The term “amphiphilic” refers to molecules having both hydrophilic and hydrophobic regions. The term amphiphilic is synonymous with “amphipathic” and these terms may be used interchangeably.

The term “base” as used herein refers to a substance that is capable of accepting a hydrogen ion (H⁺). The addition of base increases the pH of an aqueous solution. Examples of suitable bases include ammonia, organic amines, sodium hydroxide, potassium hydroxide, calcium hydroxide, magnesium hydroxide, sodium carbonate, potassium carbonate, magnesium carbonate, calcium carbonate, sodium bicarbonate, potassium bicarbonate, magnesium bicarbonate and calcium bicarbonate.

As used herein, the term “chaotropic salt” refers to a substance which destabilizes molecular structure, for example, by weakening or disrupting intermolecular or intramolecular interactions, hydrogen bonding or hydrophobic interactions. Examples of suitable chaotropic salts include guanidinium salts, thiocyanate salts, perchlorate salts and iodide salts, such as sodium thiocyanate, potassium iodide, guanidinium chloride and guanidinium thiocyanate.

The term “chelating agent” as used herein refers to a compound that can form a complex with a metal ion. In particular, chelating agents are bi- or polydentate metal ion ligands having at least two heteroatoms capable of simultaneously coordinating with the metal ion.
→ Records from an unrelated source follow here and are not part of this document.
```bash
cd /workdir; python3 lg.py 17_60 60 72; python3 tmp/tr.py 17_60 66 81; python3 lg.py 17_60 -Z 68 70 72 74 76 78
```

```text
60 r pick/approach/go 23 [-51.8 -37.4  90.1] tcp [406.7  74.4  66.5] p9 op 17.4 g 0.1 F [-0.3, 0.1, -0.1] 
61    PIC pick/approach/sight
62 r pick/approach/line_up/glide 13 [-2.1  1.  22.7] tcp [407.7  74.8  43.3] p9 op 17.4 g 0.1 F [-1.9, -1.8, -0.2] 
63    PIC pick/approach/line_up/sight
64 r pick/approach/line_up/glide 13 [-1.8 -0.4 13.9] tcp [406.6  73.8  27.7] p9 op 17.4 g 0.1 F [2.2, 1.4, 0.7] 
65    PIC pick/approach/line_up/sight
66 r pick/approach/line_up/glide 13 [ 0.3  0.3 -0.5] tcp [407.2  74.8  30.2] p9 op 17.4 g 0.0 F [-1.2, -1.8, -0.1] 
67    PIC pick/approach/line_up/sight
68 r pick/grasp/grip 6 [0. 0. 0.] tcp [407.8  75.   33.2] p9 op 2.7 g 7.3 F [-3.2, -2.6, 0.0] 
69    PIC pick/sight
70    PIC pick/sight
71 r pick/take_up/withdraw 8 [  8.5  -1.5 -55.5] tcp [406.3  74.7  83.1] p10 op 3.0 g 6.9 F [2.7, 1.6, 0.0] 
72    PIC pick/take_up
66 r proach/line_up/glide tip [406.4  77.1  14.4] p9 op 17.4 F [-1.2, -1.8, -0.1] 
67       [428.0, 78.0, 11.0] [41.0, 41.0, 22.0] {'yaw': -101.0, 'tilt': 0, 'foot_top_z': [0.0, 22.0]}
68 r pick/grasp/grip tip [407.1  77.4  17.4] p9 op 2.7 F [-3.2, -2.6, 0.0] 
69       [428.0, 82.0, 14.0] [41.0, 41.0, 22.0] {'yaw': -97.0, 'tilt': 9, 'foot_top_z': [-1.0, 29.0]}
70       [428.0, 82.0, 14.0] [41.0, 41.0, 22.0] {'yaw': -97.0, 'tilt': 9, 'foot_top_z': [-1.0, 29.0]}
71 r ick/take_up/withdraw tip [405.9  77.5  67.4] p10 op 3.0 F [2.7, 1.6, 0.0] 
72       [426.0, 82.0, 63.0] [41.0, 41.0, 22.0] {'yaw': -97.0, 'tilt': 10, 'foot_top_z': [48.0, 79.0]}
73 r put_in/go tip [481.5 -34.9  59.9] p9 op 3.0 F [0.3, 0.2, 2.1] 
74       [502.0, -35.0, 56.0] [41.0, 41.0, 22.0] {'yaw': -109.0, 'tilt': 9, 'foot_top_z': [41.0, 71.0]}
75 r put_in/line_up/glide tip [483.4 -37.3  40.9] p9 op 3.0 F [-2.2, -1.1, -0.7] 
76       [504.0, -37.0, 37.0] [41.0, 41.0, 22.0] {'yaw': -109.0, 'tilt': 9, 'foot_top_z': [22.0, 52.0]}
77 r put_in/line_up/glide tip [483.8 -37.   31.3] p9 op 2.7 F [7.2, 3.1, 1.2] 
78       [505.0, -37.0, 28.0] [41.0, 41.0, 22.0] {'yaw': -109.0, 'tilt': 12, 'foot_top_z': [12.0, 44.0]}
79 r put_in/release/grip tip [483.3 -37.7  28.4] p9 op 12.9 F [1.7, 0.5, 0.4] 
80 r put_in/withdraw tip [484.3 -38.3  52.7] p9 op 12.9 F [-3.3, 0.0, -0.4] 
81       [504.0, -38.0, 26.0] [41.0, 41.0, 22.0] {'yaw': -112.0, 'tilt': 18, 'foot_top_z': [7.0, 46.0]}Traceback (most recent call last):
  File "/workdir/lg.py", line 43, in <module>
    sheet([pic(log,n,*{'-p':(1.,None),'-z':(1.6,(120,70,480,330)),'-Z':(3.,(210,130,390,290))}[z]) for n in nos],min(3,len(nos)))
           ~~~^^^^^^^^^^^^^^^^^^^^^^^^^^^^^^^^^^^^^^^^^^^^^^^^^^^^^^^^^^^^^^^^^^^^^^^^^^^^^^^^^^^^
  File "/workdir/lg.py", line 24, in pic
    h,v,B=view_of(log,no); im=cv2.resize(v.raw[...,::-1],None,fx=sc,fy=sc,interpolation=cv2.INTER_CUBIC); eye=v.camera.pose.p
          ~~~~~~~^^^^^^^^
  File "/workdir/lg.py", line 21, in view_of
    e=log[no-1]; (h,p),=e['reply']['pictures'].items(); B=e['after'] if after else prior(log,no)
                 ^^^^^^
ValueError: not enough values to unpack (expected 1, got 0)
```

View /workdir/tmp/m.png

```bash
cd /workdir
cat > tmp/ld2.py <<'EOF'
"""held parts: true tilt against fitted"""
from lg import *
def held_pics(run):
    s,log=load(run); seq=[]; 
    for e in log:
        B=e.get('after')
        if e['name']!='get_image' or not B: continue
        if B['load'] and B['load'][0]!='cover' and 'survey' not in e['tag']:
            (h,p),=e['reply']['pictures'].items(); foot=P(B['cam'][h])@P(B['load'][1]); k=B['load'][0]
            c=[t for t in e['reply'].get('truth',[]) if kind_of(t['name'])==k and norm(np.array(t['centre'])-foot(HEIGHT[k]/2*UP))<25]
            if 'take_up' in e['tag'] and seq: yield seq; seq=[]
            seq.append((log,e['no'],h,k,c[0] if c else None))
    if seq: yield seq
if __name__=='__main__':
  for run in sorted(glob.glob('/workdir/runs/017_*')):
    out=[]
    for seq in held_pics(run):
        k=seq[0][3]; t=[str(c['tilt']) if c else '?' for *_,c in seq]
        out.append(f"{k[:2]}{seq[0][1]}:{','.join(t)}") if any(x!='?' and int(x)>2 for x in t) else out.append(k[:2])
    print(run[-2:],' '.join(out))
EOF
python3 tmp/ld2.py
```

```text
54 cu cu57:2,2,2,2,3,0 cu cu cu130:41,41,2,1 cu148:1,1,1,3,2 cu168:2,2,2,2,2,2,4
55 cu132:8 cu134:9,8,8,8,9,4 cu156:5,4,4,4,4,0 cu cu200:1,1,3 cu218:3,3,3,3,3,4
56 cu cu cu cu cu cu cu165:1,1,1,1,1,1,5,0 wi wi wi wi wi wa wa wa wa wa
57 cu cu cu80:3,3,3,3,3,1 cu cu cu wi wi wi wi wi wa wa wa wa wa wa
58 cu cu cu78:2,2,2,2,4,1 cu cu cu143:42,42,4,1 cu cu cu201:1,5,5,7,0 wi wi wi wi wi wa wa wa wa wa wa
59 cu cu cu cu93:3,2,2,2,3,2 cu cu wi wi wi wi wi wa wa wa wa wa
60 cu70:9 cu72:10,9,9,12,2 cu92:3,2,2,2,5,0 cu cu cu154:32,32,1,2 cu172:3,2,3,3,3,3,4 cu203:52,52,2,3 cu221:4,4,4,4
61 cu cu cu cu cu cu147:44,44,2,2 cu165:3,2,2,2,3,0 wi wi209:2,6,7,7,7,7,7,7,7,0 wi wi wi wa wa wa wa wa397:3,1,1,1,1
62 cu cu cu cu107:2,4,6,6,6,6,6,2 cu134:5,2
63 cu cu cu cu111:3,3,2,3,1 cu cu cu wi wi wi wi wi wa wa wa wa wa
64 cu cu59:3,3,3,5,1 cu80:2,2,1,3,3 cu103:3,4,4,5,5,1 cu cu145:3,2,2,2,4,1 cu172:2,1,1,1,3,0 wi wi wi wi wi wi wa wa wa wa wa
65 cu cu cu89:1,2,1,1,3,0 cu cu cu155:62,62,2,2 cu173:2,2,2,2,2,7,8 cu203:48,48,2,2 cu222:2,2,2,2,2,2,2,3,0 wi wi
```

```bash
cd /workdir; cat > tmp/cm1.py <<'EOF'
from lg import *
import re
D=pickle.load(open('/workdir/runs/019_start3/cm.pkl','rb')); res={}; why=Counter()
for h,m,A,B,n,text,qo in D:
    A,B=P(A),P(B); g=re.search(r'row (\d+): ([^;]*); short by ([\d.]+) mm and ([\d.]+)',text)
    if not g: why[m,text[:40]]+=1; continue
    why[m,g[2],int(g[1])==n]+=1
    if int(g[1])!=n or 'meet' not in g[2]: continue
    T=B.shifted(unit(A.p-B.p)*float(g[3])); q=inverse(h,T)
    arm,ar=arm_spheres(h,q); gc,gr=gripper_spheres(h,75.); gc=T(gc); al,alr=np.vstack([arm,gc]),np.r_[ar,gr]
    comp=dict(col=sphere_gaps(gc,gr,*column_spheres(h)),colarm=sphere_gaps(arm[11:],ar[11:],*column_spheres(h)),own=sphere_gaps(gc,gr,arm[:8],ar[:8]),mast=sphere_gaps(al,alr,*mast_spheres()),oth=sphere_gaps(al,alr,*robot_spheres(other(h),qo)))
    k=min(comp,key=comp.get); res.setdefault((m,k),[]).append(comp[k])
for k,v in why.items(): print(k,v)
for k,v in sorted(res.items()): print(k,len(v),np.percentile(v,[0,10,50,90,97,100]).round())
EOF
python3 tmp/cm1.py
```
Illustrative examples of chelating agents suitable for use in the invention include ethylenediamine, ethylenetriamine, triethylenetetramine, ethylenediaminetetraacetic acid (EDTA), aminoethanolamine, ethylene glycol bis(2-aminoethyl ether)-N,N,N′N′-tetraacetic acid (EGTA), tris(2-imidazolyl)carbinol, tris[4(5)-imidazolyl]carbinol, bis[4(5)-imidazolyl]glycolic acid, oxaloacetic acid, citric acid, glycine or other amino acids, salicylate, macrocyclic ethers, multidentate Schiff bases, acetylacetone, bis(acetylacetone) ethylenediimine, 2-nitroso-1-naphthol, 3-methoxyl-2-nitrosophenol, cyclohexanetrione trioxime, diethylenetriaminepentaacetic acid (DTPA), N-(hydroxyethyl)ethylenediaminetriacetic acid (HEDTA), tripolyphosphate ion, nitrilotriacetic acid, dimethylglyoxime, dimercaprol and deferoxamine.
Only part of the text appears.